Mohammad Janan Moqadas, chief physician at the military hospital, said many bodies were too badly burned to be identified.
A journalist with the AFP news agency reported that cleanup crews were working on Wednesday to remove the burned-out bus and the twisted wreckage of the other vehicles.
“There was a lot of fire… There was a lot of screaming, but we couldn’t even get within 50 metres to rescue anyone,” witness Akbar Tawakoli, 34, told AFP. “Only three people were saved from the bus. They were also on fire and their clothes were burned.”
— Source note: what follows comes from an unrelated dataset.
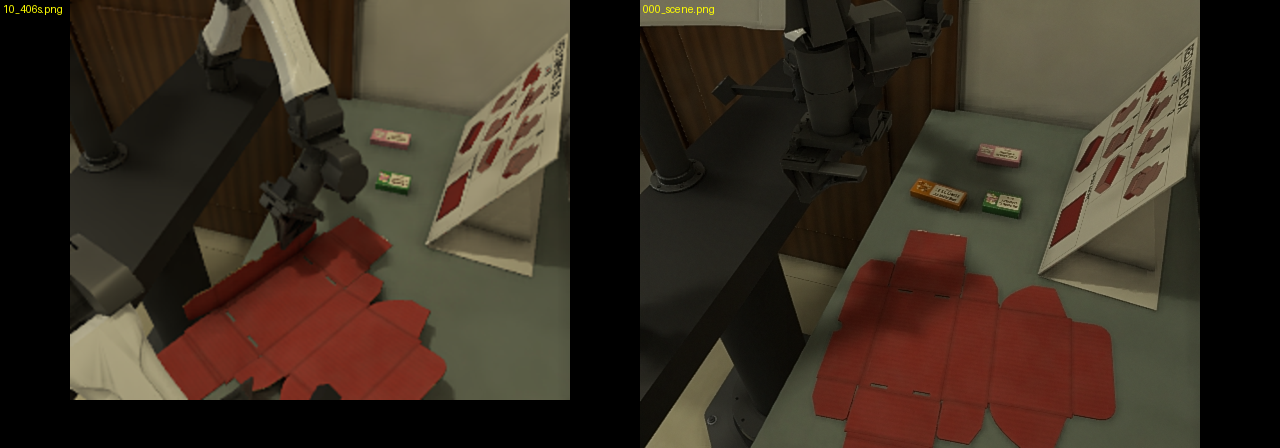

Abdullah, 25, another witness, told AFP, “I was very saddened that most of the passengers on the bus were children and women.”
![Security personnel stand guard at the site of a bus crash in Guzara district of Herat province on August 20, 2025. [Mohsen Karimi/AFP]](https://www.aljazeera.com/wp-content/uploads/2025/08/000_69YR9KF-1755690566.jpg?w=770&resize=770%2C513&quality=80)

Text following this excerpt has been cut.